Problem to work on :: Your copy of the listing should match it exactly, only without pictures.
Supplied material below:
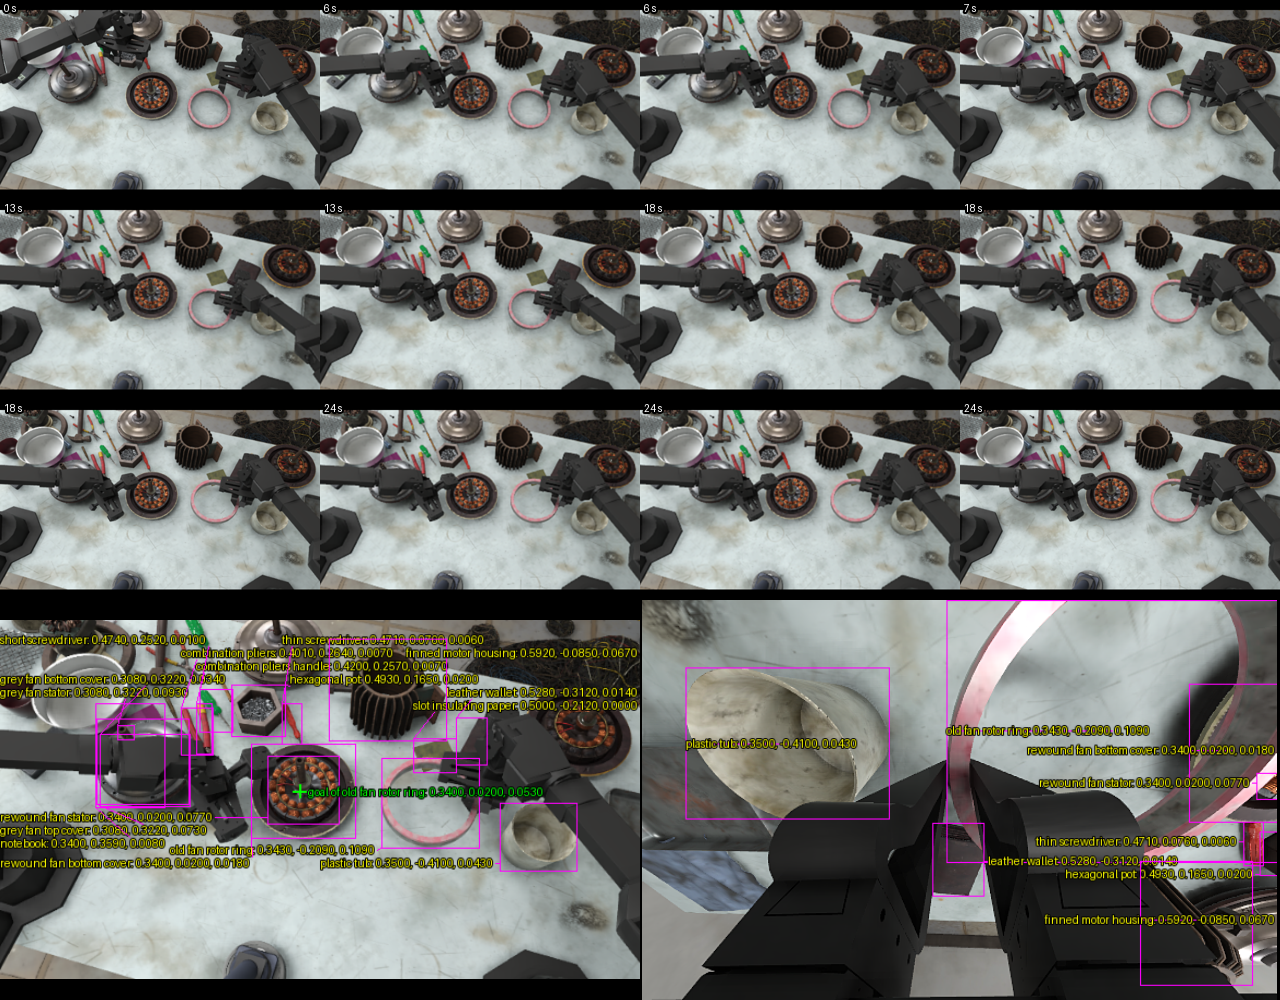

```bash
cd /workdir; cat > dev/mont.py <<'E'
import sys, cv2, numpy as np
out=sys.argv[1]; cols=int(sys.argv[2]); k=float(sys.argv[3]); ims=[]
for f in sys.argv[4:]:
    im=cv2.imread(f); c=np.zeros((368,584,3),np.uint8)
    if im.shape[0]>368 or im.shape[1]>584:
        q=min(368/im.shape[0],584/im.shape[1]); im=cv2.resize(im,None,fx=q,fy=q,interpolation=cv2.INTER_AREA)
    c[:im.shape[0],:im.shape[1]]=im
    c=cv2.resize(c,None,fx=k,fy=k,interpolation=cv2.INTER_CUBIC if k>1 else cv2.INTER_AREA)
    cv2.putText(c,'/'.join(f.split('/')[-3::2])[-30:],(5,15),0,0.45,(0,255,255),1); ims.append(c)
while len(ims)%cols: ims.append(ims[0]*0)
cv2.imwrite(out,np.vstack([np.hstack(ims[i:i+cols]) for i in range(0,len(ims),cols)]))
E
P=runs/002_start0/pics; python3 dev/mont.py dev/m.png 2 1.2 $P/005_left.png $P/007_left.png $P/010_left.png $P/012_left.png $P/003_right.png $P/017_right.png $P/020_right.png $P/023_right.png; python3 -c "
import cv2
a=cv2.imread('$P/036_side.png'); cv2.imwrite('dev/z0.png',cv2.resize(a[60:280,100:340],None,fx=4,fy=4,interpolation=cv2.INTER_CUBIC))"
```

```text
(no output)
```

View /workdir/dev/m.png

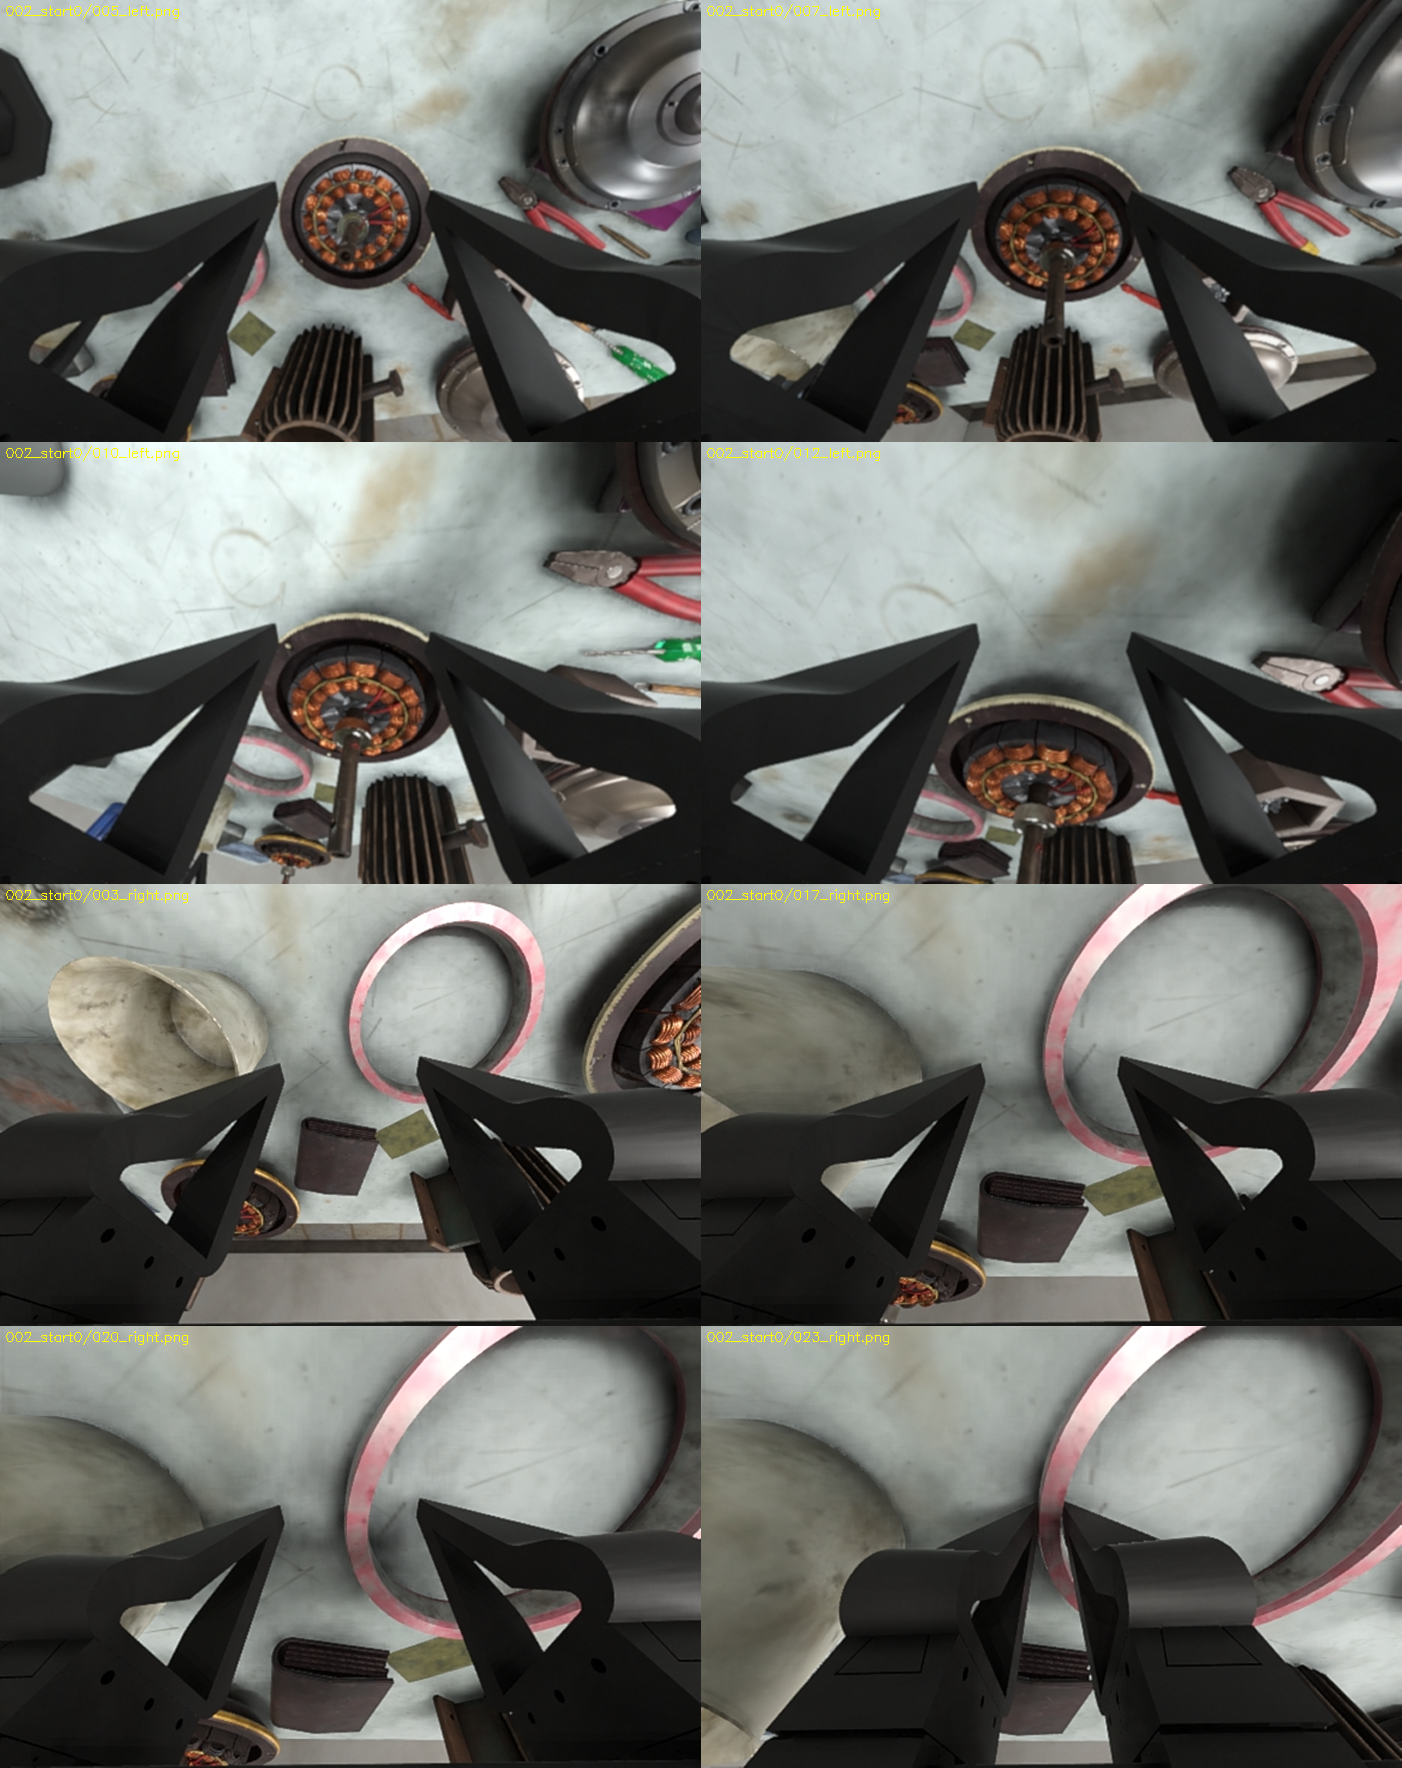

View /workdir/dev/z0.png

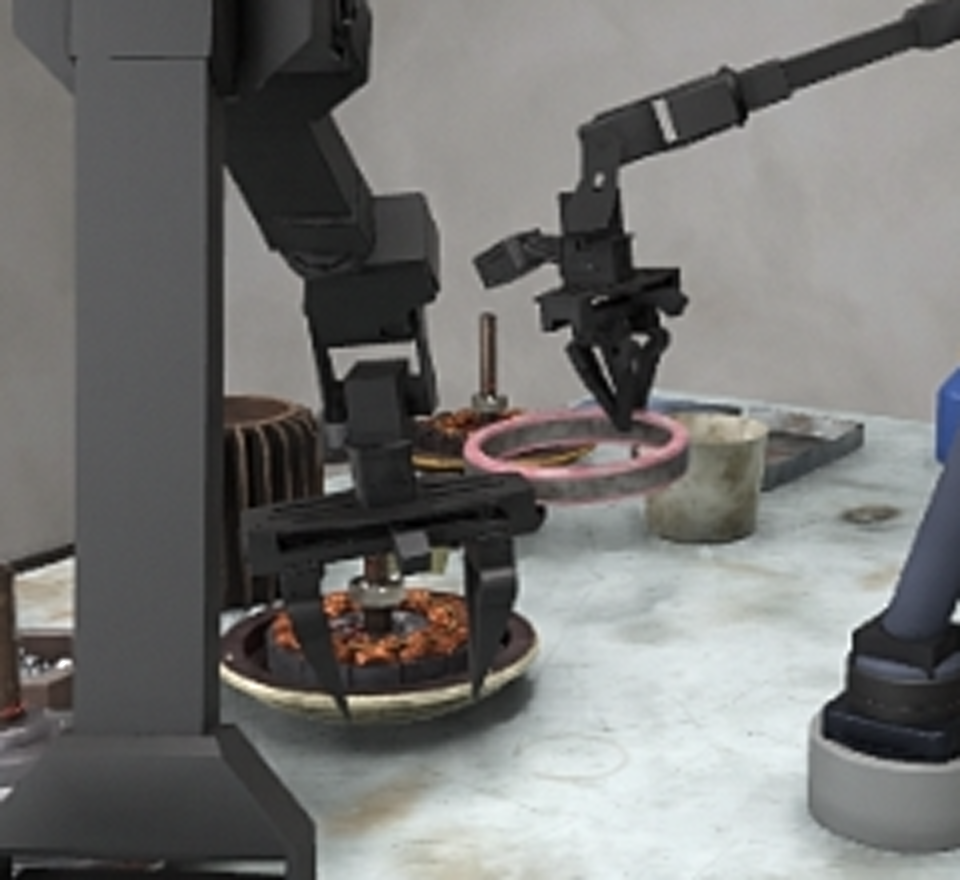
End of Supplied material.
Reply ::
```bash
cd /workdir; cat > dev/mont.py <<'E'
import sys, cv2, numpy as np
out=sys.argv[1]; cols=int(sys.argv[2]); k=float(sys.argv[3]); ims=[]
for f in sys.argv[4:]:
    im=cv2.imread(f); c=np.zeros((368,584,3),np.uint8)
    if im.shape[0]>368 or im.shape[1]>584:
        q=min(368/im.shape[0],584/im.shape[1]); im=cv2.resize(im,None,fx=q,fy=q,interpolation=cv2.INTER_AREA)
    c[:im.shape[0],:im.shape[1]]=im
    c=cv2.resize(c,None,fx=k,fy=k,interpolation=cv2.INTER_CUBIC if k>1 else cv2.INTER_AREA)
    cv2.putText(c,'/'.join(f.split('/')[-3::2])[-30:],(5,15),0,0.45,(0,255,255),1); ims.append(c)
while len(ims)%cols: ims.append(ims[0]*0)
cv2.imwrite(out,np.vstack([np.hstack(ims[i:i+cols]) for i in range(0,len(ims),cols)]))
E
P=runs/002_start0/pics; python3 dev/mont.py dev/m.png 2 1.2 $P/005_left.png $P/007_left.png $P/010_left.png $P/012_left.png $P/003_right.png $P/017_right.png $P/020_right.png $P/023_right.png; python3 -c "
import cv2
a=cv2.imread('$P/036_side.png'); cv2.imwrite('dev/z0.png',cv2.resize(a[60:280,100:340],None,fx=4,fy=4,interpolation=cv2.INTER_CUBIC))"
```

```text
(no output)
```

View /workdir/dev/m.png


View /workdir/dev/z0.png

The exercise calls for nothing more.